Variable | Malignant disease (N = 72) | Benign disease (N = 45) | ||
---|---|---|---|---|
Age, years (median, (range)) | 66.9 (34.7–87.6) | 66.9 (32.0–80.9) | ||
Gender (N, (%)) | ||||
Male | 38 (52.8%) | 26 (57.8%) | ||
Female | 34 (47.2%) | 19 (42.2%) | ||
BMI (median, (range)) | 23.8 (14.5–43.1) | (NA = 1) | 25.2 (18.1–35.4) | (NA = 1) |
Nutritional status (N, (%)) | ||||
No malnutrition | 27 (39.1%) | (NA = 3) | 36 (85.7%) | (NA = 3) |
Moderate | 19 (27.5%) | 4 (9.5%) | ||
Severe | 23 (33.3%) | 2 (4.8%) | ||
Diabetes mellitus (N, (%)) | ||||
Yes | 15 (20.8%) | 11 (24.4%) | ||
No | 57 (79.2%) | 34 (75.6%) | ||
Blood type (N, (%)) | ||||
A | 42 (58.3%) | 24 (53.3%) | ||
B | 6 (8.3%) | 2 (4.4%) | ||
O | 23 (31.9%) | 15 (33.3%) | ||
AB | 1 (1.4%) | 4 (8.9%) | ||
CA19-9 (median, (range)) | 184.5 (4–8403) | (NA = 16) | 15 (4–61) | (NA = 16) |
Neoadjuvant chemotherapy (N, (%)) | 6 (8.3%) | 0 (0%) | ||
Surgery (N, (%)) | ||||
Whipple | 23 (31.9%) | 7 (15.6%) | ||
Pylorus preserving Whipple | 43 (59.7%) | 28 (62.2%) | ||
Total pancreatectomya | 5 (6.9%) | - | ||
Distal pancreatic resection | 1 (1.4%) | 9 (20.0%) | ||
Cholecystectomy | - | 1 (2.2%) | ||
Diagnosis (N, (%)) | ||||
PDAC | 59 (81.9%) | IPMN 15 (33.3%) | ||
Ampullary cancer | 3 (4.2%) | Pancreatitis 12 (26.7%) | ||
Cholangiocarcinoma | 5 (6.9%) | Other entitiesb 18 (40.0%) | ||
Mucinous/IPMN associated carcinoma | 4 (5.6%) | |||
Malignancy with uncertain origin | 1 (1.4%) | |||
Recurrence status at 2-year follow-up (N, (%)) | ||||
Yes | 56 (83.6%) | (NA = 5) | 0 (0%)c | |
No | 11 (16.4%) | 45 (100%) | ||
Survival status (last date of follow-up), (N, (%)) | ||||
Alive | 8 (11.1%) | 40 (88.9%) | ||
Dead | 64 (88.9%) | 5 (11.1%) | ||
Overall survival in months (median, (range)) | 19.7 (1.2–114.8) | 50.6 (22.9–135.7) |
Study population N = 117
Total range or percentage in the parentheses
BMI Body mass index [34], CA19-9 Cancer antigen 19–9
aTotal pancreatectomy includes total pancreatectomy and total pancreatoduodenectomy
bOther entities include all other benign entities than Intraductal Papillary Mucinous Neoplasm (IPMN) and pancreatitis
cNo patient diagnosed with benign disease had known development of cancer in the periampullary region by the time of last follow-up
The malignant tumors consisted of PDAC (82%) and a few cases of cholangiocarcinoma, ampullary cancer, and mucinous/intraductal papillary mucinous neoplasm (IPMN)-associated carcinoma. The patients with benign disease were diagnosed with pancreatitis, IPMN, and other benign entities in the periampullary region (Table 1). The treatment and follow-up after surgery depended on the diagnosis. Additional descriptions, including tumor size, resection margins, and histological subgroups were also dependent on the diagnosis and detailed in Additional file 5.

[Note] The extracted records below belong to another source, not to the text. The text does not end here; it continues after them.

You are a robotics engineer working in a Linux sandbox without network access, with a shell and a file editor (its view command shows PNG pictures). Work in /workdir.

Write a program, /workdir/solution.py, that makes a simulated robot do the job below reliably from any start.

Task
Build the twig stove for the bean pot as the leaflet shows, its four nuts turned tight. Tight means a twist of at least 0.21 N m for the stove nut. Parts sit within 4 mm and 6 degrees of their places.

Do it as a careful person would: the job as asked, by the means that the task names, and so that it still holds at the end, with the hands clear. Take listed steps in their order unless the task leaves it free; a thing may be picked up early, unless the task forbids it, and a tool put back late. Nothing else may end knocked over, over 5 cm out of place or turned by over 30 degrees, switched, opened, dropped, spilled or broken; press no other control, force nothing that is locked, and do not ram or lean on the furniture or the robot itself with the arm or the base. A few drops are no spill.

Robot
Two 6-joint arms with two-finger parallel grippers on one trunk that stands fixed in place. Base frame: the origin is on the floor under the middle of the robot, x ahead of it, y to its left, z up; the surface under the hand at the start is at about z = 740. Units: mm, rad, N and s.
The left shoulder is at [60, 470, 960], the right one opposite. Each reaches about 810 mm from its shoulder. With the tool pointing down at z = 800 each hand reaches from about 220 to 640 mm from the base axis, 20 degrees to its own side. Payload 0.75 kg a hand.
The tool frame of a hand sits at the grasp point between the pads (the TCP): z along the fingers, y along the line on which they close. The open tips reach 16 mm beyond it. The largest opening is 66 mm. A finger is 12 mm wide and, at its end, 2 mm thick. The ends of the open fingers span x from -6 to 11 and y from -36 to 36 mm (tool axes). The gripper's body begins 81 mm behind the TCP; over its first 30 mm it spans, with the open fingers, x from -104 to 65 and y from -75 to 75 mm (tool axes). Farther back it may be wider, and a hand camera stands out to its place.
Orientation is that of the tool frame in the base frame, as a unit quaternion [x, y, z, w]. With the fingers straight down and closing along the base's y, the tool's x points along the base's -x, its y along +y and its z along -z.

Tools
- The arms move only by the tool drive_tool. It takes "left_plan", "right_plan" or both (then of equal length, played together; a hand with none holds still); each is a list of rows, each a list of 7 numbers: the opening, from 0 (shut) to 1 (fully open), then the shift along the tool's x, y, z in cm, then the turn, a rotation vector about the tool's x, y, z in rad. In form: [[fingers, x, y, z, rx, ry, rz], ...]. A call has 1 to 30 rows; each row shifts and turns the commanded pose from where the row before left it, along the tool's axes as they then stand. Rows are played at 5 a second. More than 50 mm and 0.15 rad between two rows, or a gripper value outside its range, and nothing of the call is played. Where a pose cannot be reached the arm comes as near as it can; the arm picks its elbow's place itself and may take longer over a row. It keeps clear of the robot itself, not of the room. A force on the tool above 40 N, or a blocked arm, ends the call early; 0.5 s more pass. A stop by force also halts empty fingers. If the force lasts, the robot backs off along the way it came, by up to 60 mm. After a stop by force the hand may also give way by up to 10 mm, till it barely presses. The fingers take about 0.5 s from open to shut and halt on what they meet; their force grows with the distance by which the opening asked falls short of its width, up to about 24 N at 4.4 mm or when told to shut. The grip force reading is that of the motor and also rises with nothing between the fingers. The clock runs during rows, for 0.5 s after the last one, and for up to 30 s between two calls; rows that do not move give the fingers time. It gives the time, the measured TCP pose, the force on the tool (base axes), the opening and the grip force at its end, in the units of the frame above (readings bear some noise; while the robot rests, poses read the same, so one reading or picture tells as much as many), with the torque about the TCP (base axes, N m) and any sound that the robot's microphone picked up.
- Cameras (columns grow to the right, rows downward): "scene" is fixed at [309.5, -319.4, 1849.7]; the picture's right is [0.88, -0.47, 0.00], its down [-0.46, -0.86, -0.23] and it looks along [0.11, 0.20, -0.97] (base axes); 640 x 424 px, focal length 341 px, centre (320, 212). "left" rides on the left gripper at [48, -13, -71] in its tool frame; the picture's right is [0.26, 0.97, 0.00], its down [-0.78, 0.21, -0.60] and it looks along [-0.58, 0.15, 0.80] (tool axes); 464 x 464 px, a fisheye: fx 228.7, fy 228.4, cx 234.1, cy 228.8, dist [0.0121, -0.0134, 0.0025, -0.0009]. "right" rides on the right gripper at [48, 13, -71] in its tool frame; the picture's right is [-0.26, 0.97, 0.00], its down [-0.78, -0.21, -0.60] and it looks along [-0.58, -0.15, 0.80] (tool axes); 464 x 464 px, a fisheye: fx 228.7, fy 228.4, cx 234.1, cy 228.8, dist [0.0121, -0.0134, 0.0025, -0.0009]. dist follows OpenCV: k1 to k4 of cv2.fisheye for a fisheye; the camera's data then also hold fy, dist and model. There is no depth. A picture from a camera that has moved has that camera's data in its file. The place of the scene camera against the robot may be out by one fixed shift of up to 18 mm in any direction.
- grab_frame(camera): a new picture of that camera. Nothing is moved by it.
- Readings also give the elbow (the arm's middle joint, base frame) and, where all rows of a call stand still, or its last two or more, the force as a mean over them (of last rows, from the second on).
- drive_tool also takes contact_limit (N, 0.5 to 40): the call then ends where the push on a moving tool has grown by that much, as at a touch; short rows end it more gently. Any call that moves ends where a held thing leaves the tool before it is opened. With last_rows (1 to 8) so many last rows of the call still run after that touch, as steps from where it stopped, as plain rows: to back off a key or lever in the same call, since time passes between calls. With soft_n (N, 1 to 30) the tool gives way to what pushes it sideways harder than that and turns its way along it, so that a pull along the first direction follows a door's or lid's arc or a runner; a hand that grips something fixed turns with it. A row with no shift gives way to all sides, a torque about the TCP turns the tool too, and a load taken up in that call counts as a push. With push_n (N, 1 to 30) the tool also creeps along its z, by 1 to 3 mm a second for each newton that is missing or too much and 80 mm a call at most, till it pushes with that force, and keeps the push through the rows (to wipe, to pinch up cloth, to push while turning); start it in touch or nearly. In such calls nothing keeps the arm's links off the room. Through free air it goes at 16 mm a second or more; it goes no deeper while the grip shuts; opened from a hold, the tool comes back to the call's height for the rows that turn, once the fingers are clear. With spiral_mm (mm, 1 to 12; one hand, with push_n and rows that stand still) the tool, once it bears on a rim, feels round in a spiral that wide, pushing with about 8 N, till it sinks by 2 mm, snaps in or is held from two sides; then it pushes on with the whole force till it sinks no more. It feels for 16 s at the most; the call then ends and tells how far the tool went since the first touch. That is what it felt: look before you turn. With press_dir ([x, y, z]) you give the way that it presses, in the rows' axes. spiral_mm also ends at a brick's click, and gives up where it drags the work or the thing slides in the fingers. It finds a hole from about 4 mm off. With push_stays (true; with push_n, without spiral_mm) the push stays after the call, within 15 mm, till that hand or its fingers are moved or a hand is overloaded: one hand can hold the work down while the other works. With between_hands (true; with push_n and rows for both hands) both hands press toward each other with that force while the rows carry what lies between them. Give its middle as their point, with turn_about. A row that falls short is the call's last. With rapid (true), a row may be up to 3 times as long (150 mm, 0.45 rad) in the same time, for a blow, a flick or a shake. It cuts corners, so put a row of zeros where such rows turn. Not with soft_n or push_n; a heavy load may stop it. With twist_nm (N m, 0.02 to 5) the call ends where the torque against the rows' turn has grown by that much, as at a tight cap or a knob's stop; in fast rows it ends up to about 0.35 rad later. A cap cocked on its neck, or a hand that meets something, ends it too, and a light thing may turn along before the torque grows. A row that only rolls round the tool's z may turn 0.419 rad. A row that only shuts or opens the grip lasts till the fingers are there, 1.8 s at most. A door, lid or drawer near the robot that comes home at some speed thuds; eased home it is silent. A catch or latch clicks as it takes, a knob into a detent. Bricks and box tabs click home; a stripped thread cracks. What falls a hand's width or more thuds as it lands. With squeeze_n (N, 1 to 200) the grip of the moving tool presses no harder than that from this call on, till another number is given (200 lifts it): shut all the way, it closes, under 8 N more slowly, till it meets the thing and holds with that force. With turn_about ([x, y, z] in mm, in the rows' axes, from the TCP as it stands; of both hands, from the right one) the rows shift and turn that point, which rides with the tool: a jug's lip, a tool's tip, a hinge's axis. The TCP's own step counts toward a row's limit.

Of the cancer patients, 51.5% (35/68, NA = 4) had confirmed relapse (local and/or distant) of the disease within one year and 83.6% (56/67, NA = 5) within two years after surgery. The correlation between RFS and OS was high (0.94, P < 2.2*10–16, Pearson correlation), death following shortly after relapse (median 6.9 months, range: 0.8–37.4 months). The median OS of the cancer group was 19.7 months (range: 1.2–114.8 months). Postoperative 30-day mortality was zero. The cancer group included one patient with metastasis to the liver discovered during surgery and one patient with a non-standard treatment regime with an OS of 9.1 and 114.8 months, respectively. At the last update of clinical data, 27th of January 2020, eight of the 72 (11.1%) cancer patients were alive with a median follow-up of 57.6 months (range: 39.9–103.8 months), seven of them without known relapse of the disease.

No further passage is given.